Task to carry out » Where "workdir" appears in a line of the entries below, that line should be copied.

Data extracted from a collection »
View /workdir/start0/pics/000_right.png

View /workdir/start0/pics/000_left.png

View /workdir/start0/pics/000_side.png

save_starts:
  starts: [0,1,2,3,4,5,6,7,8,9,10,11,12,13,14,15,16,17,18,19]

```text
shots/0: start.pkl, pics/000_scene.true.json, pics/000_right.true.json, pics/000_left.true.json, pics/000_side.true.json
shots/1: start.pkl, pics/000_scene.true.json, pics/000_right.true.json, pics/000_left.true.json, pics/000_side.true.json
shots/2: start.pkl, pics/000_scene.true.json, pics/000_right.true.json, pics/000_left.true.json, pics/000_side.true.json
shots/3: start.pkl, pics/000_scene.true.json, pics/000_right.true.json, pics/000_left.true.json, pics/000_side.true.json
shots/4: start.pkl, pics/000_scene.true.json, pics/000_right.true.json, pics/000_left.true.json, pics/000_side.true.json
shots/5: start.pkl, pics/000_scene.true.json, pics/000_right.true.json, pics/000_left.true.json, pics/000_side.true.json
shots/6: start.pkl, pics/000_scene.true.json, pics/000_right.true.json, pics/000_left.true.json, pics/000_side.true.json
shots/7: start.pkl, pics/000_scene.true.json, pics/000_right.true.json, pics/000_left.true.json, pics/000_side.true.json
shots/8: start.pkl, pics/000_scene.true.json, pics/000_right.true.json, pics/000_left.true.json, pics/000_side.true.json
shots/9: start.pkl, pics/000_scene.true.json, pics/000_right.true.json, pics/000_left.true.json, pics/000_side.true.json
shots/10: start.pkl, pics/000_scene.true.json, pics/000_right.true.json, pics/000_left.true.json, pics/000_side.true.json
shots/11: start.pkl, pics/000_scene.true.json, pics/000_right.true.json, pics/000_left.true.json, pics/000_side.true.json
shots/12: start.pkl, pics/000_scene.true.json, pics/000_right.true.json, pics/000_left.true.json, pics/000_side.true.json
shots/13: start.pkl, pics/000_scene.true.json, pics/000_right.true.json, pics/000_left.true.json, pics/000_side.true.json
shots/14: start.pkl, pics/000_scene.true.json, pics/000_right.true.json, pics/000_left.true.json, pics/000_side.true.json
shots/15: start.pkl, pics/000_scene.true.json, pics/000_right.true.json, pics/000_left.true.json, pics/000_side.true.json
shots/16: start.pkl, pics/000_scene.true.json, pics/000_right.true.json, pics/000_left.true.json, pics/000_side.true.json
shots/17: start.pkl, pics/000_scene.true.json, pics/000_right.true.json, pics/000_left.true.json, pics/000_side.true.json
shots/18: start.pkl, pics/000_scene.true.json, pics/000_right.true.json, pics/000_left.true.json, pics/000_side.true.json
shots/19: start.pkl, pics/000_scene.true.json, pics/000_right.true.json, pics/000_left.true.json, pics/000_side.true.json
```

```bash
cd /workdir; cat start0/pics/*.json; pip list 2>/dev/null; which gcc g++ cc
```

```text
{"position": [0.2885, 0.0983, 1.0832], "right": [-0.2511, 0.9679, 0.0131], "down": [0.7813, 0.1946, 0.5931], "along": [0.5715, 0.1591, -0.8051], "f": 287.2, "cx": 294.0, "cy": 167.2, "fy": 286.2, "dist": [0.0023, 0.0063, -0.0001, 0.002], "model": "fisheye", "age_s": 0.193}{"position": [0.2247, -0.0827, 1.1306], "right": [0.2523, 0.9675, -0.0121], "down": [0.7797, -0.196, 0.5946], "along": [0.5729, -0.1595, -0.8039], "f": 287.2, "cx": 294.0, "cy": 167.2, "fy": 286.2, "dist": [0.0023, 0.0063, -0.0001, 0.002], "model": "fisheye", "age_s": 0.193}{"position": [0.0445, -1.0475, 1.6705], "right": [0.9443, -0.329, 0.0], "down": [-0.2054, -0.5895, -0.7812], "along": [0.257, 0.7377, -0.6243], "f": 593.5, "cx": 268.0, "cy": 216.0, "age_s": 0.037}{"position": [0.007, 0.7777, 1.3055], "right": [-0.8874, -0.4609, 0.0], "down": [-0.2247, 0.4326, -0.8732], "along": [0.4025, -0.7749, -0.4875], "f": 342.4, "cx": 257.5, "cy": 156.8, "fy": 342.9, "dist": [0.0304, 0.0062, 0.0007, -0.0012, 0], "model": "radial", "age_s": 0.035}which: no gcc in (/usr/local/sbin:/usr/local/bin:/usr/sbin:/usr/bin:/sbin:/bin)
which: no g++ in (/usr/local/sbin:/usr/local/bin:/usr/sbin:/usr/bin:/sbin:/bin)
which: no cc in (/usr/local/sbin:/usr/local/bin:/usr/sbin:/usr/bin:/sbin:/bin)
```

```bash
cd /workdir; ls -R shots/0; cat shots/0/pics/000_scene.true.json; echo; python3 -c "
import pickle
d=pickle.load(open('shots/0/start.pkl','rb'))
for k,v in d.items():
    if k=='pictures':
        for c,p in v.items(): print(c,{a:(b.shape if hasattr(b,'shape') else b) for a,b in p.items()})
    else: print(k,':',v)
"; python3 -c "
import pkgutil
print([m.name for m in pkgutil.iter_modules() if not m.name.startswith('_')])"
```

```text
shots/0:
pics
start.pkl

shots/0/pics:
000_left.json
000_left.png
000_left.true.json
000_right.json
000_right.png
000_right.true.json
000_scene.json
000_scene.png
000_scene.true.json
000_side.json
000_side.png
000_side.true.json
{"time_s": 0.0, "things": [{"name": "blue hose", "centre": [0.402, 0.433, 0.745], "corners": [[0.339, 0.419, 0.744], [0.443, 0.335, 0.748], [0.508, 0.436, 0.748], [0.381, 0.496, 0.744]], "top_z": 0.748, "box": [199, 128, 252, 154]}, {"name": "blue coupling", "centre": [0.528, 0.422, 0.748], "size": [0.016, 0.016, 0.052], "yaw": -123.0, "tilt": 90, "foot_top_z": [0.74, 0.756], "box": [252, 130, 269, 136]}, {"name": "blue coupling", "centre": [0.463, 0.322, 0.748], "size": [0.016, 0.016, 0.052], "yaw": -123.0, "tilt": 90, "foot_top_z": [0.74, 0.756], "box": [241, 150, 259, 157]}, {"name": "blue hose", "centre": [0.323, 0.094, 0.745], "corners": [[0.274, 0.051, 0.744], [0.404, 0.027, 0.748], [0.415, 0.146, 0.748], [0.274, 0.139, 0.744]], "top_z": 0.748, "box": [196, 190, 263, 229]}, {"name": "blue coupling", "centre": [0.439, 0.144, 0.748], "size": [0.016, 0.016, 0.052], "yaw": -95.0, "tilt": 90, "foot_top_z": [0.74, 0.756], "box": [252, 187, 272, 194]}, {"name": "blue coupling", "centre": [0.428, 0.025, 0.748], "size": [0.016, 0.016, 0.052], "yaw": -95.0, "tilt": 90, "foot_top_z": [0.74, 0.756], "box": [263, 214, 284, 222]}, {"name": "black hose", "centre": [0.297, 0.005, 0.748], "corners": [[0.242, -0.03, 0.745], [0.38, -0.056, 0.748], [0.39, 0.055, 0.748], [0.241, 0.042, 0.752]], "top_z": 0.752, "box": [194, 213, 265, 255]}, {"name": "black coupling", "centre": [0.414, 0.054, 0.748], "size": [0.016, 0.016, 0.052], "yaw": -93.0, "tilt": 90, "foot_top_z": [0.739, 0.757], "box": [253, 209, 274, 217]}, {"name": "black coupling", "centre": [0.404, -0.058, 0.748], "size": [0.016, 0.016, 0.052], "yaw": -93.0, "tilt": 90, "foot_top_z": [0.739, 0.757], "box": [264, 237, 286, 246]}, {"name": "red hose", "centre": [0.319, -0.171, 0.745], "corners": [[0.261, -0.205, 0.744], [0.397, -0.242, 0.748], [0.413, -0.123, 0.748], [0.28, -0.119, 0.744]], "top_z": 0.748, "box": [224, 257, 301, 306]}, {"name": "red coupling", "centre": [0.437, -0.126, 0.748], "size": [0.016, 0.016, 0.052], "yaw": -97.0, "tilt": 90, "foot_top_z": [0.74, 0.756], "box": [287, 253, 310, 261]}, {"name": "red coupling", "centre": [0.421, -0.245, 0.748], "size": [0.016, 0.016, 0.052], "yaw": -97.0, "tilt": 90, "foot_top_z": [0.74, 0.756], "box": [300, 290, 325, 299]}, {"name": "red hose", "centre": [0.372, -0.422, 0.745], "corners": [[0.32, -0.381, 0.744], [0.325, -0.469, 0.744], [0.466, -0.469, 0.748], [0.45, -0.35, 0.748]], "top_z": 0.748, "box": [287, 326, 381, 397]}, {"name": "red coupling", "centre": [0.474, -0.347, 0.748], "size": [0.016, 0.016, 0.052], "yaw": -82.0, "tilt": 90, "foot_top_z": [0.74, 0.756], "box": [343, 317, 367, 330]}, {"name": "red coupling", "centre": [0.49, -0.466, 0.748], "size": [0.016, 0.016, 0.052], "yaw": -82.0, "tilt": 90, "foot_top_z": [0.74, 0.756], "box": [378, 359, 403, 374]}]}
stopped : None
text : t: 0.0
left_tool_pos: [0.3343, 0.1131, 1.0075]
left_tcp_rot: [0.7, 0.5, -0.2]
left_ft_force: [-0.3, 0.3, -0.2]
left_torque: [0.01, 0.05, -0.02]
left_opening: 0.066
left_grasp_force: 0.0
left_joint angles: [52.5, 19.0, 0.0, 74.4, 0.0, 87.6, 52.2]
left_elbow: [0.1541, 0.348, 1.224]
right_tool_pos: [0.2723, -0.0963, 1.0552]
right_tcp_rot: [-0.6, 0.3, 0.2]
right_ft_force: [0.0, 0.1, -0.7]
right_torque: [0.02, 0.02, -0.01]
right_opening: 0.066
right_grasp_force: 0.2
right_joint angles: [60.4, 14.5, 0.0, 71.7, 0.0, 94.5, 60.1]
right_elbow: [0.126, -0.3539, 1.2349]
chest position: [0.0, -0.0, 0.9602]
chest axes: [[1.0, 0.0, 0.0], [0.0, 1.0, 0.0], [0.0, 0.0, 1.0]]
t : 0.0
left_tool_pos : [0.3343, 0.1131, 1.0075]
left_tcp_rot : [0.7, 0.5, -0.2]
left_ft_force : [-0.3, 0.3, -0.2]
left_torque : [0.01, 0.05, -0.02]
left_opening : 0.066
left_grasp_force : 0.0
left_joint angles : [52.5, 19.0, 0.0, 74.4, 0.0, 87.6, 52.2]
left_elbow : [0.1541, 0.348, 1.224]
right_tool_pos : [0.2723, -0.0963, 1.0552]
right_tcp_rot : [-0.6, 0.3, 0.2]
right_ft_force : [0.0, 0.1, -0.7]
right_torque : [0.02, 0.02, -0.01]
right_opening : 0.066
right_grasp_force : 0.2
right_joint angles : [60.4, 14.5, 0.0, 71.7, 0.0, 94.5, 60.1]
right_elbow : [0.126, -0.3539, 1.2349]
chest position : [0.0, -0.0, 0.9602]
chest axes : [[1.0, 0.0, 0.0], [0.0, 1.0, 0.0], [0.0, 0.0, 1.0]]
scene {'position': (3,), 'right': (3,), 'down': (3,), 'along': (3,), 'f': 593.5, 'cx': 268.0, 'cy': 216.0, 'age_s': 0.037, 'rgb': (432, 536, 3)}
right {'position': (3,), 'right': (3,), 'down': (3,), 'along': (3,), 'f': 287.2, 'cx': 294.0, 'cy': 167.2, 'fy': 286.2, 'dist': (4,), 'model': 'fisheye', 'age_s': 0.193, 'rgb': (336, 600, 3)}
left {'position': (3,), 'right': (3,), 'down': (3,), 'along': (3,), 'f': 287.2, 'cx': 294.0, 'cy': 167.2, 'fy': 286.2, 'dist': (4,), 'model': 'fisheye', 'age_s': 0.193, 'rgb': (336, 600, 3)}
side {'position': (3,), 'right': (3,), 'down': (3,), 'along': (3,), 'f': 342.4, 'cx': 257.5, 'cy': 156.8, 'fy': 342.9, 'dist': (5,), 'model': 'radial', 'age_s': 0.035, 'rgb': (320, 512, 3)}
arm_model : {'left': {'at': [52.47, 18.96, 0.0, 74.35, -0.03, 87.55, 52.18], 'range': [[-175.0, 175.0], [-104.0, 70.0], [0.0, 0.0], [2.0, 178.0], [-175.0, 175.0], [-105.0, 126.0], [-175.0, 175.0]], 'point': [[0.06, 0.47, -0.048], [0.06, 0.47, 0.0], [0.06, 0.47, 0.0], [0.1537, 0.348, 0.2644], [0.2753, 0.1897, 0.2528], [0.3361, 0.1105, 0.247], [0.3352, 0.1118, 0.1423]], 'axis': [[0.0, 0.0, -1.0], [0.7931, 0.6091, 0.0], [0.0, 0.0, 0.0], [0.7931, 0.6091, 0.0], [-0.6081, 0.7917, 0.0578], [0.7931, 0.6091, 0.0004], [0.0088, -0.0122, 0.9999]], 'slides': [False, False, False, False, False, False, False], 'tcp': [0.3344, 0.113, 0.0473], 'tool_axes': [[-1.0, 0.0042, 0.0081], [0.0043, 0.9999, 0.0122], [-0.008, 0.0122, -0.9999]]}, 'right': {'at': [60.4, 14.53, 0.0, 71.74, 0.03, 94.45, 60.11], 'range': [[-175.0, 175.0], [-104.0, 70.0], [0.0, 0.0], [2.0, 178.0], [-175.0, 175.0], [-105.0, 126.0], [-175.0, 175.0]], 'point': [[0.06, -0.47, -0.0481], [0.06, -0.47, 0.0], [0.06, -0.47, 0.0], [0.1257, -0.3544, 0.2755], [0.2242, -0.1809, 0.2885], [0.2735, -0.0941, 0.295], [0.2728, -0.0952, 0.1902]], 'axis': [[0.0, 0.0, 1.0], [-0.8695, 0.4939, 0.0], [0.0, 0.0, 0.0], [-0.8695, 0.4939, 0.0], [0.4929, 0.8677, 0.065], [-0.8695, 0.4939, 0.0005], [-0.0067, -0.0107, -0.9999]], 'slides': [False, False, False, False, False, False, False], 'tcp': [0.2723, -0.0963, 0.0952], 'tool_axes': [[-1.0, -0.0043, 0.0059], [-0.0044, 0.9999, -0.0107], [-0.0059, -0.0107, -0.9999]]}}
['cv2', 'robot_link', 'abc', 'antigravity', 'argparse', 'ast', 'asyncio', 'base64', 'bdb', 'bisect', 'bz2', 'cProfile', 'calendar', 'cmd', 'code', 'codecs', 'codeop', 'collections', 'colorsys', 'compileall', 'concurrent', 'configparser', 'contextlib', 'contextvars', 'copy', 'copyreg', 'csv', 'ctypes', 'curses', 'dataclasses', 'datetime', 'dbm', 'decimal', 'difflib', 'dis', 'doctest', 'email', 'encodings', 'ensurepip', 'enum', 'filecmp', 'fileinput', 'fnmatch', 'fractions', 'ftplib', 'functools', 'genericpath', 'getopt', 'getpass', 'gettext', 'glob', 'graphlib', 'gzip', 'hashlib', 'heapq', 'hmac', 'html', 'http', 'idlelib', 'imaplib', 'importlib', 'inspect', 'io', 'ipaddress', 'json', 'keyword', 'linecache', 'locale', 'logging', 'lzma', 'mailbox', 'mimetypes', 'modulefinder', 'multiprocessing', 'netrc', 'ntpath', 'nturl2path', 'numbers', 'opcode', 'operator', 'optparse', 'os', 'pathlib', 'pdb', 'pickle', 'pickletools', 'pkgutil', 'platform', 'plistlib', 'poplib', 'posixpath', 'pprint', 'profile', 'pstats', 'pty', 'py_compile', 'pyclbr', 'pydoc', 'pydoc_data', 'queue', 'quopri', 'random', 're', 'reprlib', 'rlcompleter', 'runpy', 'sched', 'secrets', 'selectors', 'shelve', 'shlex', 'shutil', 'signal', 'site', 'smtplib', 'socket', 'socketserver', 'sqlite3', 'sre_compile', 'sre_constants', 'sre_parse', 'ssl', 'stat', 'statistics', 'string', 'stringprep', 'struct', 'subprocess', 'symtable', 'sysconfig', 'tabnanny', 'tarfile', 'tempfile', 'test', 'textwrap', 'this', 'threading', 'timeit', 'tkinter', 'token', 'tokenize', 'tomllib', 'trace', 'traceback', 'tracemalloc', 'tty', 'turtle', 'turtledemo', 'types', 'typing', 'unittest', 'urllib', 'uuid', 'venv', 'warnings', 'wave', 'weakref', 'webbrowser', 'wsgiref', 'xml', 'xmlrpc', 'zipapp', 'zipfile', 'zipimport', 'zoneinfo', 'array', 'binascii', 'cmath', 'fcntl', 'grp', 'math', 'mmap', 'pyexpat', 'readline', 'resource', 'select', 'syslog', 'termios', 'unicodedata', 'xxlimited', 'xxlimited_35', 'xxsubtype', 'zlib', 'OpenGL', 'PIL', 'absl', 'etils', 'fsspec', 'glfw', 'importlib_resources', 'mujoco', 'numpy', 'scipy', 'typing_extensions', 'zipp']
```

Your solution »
View /workdir/start0/pics/000_right.png
View /workdir/start0/pics/000_left.png
View /workdir/start0/pics/000_side.png
cd /workdir; cat start0/pics/*.json; pip list 2>/dev/null; which gcc g++ cc
cd /workdir; ls -R shots/0; cat shots/0/pics/000_scene.true.json; echo; python3 -c "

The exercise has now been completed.